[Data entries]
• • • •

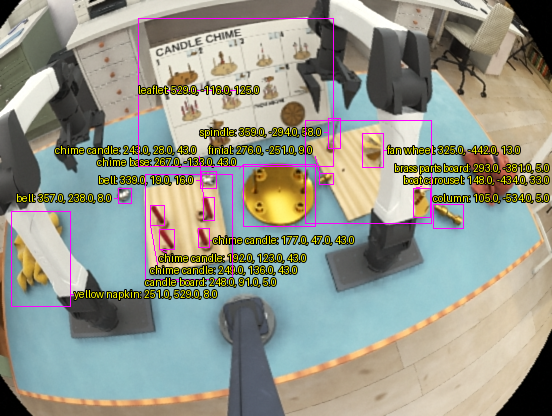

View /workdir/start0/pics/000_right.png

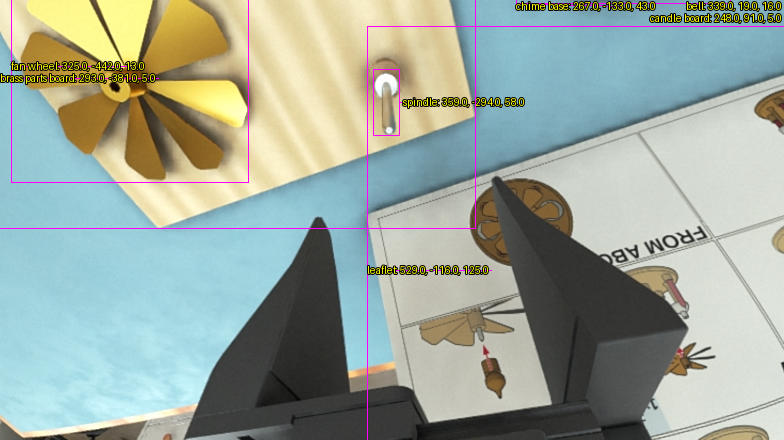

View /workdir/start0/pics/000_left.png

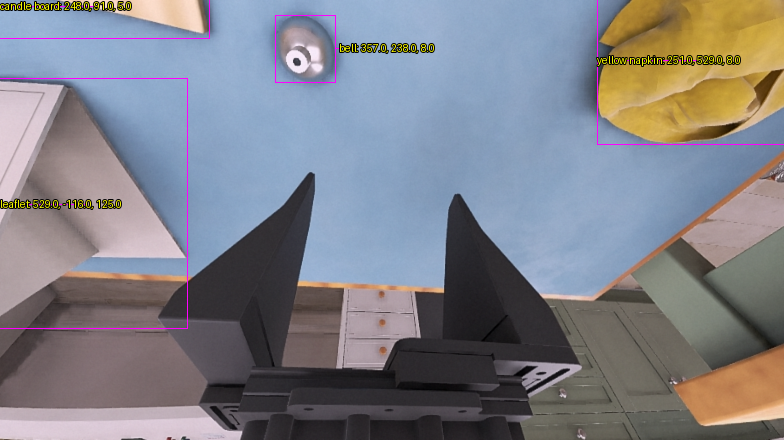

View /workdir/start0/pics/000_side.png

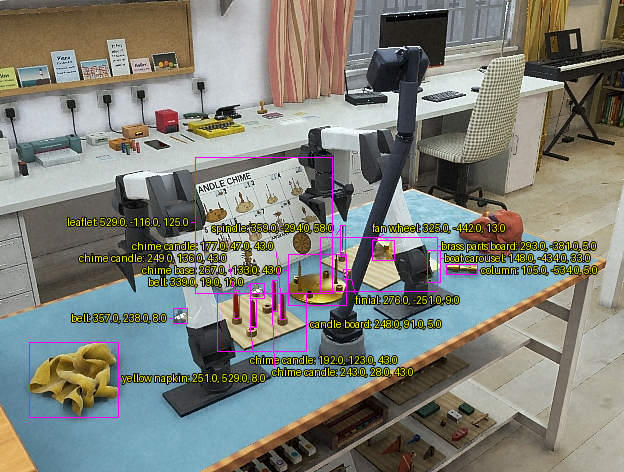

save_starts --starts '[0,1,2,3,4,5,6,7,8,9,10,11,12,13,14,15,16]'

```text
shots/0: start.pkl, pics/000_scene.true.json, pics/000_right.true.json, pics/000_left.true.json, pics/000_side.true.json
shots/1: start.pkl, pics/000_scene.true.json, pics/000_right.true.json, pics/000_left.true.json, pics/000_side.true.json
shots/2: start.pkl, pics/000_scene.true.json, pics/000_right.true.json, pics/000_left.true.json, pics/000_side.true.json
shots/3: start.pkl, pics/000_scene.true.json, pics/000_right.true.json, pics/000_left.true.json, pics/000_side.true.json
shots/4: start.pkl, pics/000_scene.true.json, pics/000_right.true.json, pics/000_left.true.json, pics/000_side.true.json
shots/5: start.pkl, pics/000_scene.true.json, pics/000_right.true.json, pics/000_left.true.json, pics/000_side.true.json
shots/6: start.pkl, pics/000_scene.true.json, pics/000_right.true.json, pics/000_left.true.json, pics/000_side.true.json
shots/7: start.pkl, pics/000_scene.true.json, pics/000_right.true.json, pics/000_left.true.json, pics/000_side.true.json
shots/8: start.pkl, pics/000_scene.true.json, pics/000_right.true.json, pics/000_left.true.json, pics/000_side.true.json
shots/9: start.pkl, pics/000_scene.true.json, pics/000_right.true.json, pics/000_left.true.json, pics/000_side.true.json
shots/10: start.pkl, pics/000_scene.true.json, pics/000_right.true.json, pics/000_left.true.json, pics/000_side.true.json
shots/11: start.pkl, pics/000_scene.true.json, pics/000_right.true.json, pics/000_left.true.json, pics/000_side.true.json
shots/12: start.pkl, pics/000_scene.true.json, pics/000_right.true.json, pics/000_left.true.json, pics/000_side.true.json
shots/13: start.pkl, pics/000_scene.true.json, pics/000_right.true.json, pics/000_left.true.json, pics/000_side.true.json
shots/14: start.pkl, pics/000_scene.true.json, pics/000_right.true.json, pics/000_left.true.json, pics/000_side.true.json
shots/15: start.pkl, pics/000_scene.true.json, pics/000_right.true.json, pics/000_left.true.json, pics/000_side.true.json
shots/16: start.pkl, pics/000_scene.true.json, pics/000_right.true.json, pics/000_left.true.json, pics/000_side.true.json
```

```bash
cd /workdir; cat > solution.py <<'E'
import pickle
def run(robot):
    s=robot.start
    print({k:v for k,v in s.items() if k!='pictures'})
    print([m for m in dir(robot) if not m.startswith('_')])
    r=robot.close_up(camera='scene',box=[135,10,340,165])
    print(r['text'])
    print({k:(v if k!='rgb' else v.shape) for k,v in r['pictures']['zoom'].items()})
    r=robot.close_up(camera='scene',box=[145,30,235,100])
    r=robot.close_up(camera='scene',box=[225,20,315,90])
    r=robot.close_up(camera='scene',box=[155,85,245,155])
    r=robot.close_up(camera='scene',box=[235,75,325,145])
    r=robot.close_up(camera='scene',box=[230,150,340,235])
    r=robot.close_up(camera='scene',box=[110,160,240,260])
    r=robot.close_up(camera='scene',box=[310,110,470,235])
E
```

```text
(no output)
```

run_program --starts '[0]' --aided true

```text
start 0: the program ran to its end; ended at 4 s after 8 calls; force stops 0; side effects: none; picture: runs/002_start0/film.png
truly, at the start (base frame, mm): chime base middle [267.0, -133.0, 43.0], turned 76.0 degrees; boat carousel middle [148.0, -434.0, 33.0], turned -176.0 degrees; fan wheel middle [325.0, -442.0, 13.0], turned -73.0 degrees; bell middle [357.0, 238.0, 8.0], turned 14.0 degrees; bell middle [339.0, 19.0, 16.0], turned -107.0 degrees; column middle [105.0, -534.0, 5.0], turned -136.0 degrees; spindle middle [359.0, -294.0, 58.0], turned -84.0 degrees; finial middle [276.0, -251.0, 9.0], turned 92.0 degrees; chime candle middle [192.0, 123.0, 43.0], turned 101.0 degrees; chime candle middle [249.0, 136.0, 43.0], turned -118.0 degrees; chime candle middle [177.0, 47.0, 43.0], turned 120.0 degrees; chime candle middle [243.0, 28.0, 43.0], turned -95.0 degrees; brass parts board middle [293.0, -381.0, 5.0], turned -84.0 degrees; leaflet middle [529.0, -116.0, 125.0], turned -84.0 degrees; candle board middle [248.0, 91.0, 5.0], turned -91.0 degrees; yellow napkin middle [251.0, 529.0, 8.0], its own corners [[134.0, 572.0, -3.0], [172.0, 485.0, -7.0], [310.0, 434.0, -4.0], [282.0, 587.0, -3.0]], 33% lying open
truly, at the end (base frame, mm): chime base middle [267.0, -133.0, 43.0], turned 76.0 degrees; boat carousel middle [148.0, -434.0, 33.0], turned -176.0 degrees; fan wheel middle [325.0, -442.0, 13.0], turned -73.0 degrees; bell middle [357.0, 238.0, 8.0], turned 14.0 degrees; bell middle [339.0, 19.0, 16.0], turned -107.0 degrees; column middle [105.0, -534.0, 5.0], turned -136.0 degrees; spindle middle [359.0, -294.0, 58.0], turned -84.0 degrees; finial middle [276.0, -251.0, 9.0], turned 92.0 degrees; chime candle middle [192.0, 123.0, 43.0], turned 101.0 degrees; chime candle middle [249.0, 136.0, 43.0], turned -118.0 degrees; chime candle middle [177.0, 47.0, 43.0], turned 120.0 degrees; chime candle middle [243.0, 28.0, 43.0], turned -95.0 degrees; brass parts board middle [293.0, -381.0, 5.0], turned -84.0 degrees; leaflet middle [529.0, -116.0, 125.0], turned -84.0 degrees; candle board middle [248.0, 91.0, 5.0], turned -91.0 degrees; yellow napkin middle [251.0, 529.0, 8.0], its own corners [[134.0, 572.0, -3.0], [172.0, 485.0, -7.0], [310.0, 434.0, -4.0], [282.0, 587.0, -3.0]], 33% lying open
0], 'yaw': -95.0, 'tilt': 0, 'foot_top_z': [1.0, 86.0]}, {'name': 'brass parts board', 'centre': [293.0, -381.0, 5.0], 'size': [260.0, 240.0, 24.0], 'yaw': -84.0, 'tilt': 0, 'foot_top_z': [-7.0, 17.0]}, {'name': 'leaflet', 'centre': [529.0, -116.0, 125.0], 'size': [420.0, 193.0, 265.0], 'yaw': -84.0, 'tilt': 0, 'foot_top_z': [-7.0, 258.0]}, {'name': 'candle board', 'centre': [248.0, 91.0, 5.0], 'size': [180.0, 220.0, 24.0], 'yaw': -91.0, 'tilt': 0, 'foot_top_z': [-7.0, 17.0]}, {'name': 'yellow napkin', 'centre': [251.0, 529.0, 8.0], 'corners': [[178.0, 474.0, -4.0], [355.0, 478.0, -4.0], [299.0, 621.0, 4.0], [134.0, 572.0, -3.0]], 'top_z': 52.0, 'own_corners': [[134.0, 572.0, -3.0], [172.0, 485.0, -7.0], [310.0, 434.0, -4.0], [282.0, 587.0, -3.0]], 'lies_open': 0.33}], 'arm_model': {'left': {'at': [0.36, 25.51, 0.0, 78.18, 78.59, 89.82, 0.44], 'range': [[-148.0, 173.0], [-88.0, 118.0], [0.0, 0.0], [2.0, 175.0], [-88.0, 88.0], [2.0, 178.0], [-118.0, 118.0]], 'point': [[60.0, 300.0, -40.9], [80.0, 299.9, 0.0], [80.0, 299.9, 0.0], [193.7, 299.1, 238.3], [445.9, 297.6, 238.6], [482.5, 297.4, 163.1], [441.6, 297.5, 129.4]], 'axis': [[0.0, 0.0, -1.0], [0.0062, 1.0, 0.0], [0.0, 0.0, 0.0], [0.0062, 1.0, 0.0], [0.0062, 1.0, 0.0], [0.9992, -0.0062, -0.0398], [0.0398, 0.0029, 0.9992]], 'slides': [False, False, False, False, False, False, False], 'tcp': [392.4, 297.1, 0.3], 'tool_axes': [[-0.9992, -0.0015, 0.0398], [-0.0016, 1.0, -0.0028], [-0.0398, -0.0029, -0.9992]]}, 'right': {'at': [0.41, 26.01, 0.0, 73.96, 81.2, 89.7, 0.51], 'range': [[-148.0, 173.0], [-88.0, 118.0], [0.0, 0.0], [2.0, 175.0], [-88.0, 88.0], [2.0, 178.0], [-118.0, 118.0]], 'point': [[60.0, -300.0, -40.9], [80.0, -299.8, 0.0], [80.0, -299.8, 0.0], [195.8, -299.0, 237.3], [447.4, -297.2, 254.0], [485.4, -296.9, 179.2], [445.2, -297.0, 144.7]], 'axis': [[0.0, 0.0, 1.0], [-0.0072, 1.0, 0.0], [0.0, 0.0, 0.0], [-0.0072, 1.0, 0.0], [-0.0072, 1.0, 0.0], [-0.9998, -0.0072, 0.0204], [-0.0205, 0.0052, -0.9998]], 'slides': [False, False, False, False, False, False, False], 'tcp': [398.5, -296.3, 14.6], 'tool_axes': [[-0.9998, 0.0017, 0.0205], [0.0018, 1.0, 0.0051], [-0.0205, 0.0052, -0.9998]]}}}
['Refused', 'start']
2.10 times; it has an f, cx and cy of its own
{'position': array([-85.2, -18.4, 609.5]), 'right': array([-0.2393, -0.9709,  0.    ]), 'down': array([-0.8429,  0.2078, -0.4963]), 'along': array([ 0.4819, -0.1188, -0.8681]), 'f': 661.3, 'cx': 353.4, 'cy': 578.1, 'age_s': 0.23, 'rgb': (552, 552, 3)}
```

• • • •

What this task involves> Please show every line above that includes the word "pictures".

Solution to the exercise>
    print({k:v for k,v in s.items() if k!='pictures'})
    print({k:(v if k!='rgb' else v.shape) for k,v in r['pictures']['zoom'].items()})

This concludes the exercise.